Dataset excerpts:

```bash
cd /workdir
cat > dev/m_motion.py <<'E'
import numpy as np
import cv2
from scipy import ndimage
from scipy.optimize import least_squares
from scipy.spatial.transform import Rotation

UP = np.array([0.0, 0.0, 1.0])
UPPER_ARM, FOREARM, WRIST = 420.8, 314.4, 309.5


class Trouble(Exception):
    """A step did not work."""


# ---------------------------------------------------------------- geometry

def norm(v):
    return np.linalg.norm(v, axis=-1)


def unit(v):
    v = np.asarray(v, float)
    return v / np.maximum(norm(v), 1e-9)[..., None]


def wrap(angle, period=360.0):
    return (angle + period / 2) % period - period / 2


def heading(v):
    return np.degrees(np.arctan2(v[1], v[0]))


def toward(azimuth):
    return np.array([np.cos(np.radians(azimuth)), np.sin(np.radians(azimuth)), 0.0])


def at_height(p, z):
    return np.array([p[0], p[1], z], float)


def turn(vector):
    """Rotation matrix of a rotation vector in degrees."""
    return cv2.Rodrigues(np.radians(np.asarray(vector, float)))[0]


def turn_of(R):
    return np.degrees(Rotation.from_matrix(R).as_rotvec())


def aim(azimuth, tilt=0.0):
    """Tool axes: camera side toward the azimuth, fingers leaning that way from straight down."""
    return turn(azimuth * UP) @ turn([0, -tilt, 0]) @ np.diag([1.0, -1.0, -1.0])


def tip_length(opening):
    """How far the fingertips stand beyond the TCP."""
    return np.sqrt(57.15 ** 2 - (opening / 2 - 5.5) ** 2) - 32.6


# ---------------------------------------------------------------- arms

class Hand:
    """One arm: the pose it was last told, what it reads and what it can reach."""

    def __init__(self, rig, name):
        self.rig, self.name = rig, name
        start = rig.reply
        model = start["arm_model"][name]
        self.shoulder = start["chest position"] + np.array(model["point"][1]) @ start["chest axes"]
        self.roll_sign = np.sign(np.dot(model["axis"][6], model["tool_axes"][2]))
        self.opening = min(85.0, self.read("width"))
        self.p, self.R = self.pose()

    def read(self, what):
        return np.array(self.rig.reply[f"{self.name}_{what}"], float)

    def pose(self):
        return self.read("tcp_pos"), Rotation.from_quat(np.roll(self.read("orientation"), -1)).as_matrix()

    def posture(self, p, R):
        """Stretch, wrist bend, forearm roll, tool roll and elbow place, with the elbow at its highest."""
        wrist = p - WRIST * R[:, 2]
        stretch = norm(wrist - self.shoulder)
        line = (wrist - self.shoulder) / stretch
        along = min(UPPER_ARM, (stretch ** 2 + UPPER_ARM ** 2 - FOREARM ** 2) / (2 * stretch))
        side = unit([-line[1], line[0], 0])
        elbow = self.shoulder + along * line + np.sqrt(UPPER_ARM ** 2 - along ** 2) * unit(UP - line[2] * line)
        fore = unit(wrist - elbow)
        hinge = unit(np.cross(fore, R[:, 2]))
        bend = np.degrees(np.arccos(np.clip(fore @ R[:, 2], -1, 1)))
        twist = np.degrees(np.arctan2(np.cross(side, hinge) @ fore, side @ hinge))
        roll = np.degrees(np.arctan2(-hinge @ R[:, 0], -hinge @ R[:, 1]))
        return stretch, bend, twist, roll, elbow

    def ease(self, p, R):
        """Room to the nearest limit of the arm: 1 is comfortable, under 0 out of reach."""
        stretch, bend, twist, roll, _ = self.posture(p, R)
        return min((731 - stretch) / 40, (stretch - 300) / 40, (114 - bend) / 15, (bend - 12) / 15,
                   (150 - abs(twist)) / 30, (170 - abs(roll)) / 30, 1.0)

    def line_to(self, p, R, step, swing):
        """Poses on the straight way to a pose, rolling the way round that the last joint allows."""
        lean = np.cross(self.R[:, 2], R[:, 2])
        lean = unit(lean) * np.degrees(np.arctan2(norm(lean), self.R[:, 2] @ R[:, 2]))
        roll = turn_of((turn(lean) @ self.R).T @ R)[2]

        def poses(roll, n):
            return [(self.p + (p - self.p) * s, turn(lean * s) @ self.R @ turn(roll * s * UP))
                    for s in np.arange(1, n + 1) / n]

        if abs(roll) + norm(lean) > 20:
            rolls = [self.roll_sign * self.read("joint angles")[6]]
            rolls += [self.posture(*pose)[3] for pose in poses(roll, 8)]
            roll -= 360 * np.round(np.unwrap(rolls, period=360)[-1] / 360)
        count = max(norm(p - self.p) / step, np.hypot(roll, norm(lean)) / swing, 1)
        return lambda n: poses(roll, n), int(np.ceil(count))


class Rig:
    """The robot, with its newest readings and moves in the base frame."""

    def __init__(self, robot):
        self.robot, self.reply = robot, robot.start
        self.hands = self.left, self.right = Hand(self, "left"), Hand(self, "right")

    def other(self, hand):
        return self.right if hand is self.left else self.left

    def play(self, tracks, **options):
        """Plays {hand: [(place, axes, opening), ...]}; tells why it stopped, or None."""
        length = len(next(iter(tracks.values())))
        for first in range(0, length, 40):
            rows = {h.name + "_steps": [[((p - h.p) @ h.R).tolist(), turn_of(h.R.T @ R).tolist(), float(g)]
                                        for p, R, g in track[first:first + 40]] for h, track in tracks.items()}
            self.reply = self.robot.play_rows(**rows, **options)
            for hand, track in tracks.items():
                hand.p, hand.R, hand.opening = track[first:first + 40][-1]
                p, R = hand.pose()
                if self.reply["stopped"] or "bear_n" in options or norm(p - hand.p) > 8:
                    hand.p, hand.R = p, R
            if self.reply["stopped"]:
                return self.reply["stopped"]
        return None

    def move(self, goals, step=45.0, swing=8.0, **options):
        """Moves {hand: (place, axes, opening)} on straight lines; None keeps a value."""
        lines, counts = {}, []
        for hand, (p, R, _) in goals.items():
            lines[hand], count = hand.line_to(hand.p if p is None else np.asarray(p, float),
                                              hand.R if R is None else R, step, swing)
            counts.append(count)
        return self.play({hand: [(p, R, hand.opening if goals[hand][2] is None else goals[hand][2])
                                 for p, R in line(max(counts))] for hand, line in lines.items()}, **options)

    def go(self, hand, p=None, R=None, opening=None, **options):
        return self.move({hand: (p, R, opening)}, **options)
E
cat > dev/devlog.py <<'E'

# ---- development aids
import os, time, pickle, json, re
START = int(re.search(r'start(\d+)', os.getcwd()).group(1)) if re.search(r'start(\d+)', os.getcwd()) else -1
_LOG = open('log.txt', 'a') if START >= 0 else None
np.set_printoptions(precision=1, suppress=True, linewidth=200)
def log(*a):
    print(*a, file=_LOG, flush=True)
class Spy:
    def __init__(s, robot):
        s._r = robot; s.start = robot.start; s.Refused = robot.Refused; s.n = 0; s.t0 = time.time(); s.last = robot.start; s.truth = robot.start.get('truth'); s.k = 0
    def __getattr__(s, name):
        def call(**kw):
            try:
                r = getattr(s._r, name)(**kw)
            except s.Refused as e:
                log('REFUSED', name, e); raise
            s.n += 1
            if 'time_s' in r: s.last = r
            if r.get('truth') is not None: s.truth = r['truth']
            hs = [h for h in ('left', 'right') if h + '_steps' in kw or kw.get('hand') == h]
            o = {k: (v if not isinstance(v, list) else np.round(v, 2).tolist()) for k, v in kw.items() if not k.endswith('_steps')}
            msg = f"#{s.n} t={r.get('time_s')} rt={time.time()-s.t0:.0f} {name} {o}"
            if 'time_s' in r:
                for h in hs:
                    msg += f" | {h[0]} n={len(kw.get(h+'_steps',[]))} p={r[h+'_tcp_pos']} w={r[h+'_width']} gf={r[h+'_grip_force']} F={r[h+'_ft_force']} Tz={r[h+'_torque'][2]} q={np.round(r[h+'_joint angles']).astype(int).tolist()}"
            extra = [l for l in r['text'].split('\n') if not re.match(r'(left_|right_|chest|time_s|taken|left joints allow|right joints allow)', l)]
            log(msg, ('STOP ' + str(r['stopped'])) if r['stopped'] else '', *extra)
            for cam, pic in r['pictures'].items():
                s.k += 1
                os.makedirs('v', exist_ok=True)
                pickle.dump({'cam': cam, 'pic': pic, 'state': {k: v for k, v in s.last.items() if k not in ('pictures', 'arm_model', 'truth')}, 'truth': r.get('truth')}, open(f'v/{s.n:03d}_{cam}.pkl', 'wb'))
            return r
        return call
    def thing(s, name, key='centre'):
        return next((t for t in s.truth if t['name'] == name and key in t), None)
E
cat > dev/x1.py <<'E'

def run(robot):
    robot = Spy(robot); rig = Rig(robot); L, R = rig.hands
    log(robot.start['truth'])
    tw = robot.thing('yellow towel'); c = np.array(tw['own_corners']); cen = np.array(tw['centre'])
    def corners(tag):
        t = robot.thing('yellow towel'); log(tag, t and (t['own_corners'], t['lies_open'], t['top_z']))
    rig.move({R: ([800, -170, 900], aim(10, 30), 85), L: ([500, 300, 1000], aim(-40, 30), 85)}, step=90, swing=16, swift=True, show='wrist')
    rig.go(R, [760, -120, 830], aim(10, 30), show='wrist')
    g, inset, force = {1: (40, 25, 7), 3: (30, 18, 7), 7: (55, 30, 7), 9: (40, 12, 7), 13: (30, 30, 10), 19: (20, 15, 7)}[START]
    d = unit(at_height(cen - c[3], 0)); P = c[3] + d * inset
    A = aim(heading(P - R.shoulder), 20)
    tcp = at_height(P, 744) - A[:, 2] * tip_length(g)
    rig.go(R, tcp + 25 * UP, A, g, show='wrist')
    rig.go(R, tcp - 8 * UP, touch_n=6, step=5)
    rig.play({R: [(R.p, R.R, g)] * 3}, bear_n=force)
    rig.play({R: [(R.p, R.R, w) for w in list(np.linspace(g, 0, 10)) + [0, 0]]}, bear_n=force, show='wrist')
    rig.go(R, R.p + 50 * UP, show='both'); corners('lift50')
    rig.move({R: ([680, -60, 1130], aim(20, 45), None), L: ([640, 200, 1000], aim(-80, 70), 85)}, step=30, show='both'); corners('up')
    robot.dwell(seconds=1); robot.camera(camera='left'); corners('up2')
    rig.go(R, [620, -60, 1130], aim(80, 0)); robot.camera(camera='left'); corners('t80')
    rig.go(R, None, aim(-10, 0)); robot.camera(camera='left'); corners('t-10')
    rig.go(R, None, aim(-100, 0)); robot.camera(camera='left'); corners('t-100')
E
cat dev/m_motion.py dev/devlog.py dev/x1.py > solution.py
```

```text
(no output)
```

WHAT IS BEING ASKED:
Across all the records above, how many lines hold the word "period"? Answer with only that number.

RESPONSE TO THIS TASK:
3